Non-Gestational Choriocarcinoma with Widespread Metastases Presenting with Type 1 Respiratory Failure in a 39-Year-Old Female: Case Report and Review of the Literature

Non-gestational choriocarcinoma (NGCC) is an extremely rare tumour which carries a worse prognosis when compared with gestational choriocarcinoma (GCC) [1]. We report the case of a young female presenting in extremis with type 1 respiratory failure.

A 39-year-old Caucasian female presented with acute respiratory distress with a 1-month history of shortness of breath and pleuritic chest pain. Past medical history included anxiety, depression, heavy smoking of both cigarettes and cannabinoids, and one successful pregnancy 16 years previously.

In addition to two discrete masses in the right breast, examination revealed a clear chest and upper abdominal tenderness. She was requiring 9 L of oxygen to maintain appropriate saturations.

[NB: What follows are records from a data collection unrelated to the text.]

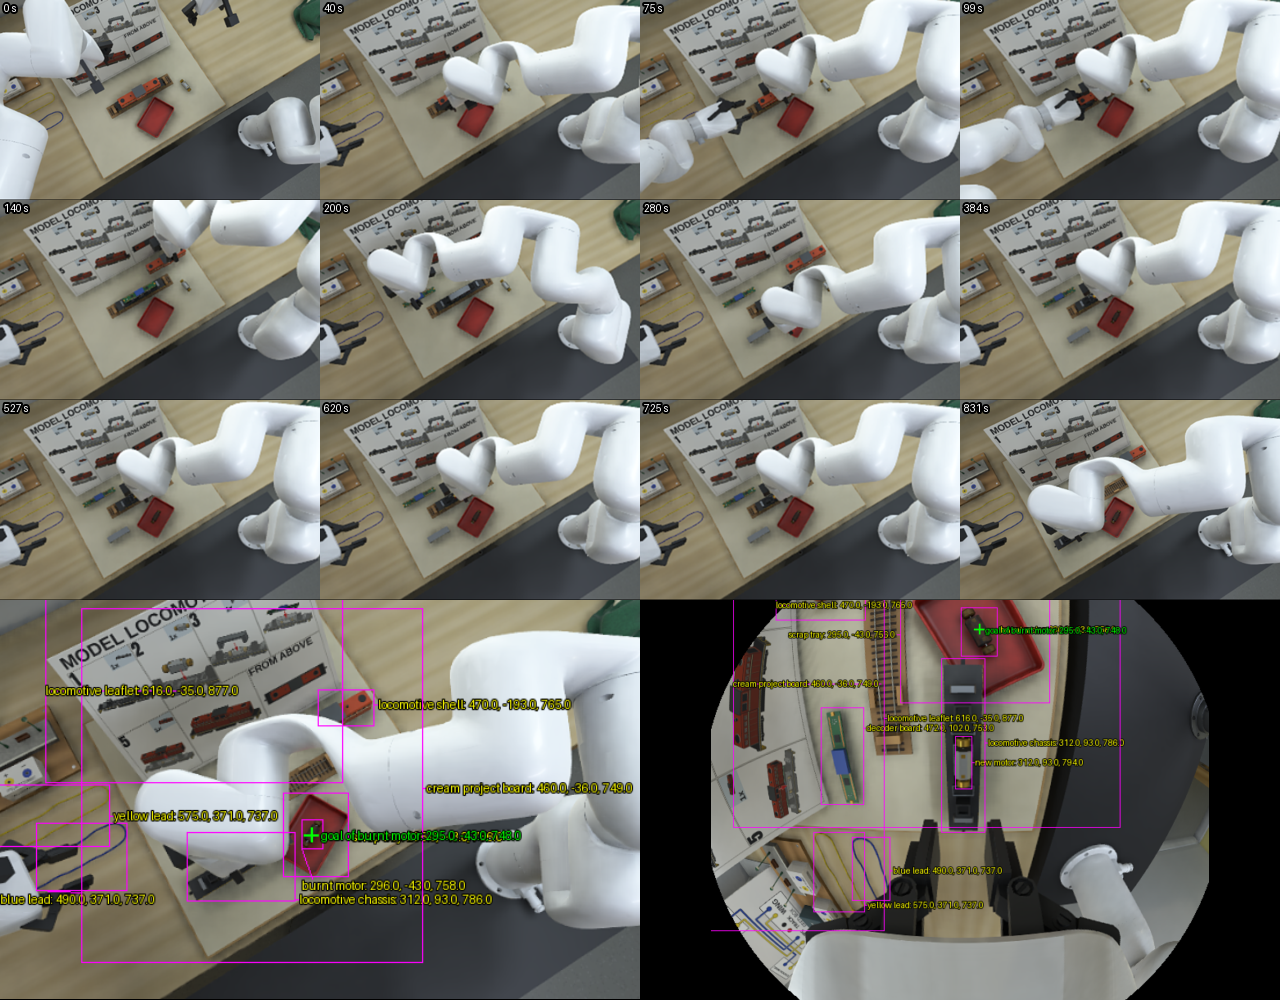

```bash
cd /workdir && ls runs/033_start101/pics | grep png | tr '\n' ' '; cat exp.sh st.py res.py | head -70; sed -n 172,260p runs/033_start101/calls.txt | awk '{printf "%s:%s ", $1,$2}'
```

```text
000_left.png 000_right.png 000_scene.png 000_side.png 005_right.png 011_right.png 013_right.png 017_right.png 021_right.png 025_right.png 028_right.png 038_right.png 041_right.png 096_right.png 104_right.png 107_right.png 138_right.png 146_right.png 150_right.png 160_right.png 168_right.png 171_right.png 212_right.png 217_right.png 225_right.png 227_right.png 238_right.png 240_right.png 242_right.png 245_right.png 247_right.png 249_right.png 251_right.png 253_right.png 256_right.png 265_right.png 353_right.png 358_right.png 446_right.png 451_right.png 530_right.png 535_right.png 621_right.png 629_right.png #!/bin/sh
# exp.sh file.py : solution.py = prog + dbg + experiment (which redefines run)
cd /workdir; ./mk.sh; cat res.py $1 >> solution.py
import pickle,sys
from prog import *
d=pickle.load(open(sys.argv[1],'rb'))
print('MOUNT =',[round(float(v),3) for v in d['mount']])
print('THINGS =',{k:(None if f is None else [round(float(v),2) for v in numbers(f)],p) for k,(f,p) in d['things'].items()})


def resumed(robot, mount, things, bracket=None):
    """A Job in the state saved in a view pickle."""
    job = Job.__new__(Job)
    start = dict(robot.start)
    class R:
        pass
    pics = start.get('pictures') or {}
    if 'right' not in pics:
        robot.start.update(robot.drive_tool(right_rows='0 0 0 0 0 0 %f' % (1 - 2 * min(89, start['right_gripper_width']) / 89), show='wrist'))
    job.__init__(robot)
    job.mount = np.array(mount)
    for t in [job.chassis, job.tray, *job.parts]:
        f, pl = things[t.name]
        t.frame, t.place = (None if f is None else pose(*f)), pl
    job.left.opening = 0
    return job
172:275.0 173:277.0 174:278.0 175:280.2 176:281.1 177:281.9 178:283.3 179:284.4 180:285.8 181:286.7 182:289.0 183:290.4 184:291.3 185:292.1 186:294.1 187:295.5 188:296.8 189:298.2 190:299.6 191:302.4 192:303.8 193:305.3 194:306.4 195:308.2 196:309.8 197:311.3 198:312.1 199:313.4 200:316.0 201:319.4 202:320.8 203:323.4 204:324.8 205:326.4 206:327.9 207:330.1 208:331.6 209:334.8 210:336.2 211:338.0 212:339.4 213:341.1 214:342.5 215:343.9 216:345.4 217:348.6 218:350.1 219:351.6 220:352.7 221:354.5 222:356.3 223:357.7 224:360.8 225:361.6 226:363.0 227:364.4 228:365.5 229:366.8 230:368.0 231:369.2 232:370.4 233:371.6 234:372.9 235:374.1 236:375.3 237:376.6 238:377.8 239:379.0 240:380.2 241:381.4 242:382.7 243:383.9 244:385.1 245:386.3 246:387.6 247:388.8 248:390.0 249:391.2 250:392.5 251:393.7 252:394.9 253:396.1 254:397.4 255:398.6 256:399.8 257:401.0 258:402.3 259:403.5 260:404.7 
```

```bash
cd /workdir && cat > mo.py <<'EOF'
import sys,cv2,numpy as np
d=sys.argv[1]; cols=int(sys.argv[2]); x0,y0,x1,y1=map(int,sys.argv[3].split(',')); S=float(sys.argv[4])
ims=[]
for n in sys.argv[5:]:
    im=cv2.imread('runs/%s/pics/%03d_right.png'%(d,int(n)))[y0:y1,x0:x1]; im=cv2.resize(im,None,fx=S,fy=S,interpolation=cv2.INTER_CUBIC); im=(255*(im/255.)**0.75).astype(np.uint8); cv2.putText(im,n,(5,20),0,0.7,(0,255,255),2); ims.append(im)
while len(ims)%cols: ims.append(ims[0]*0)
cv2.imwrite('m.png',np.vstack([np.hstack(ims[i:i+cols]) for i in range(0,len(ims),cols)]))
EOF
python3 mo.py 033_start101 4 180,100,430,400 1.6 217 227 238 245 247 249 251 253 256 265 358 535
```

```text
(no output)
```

A chest X-ray displayed multiple opacifications suspicious for metastases and a left pleural effusion. Cross-sectional imaging reported extensive metastatic disease affecting the lung, liver, spleen, kidneys and pancreas, subcutaneous tissue in the right posterolateral chest, left flank and breast (Fig. 1). A dominant 12-cm mass in the lingula and evidence of marked emphysema for her age raised the possibility of a lung primary with extensive spread. Reproductive organs were reported as normal. A breast ultrasound revealed a 22 × 8 mm haematoma and a suspicious 12 × 11 mm lesion with increased vascularity, which was subsequently biopsied.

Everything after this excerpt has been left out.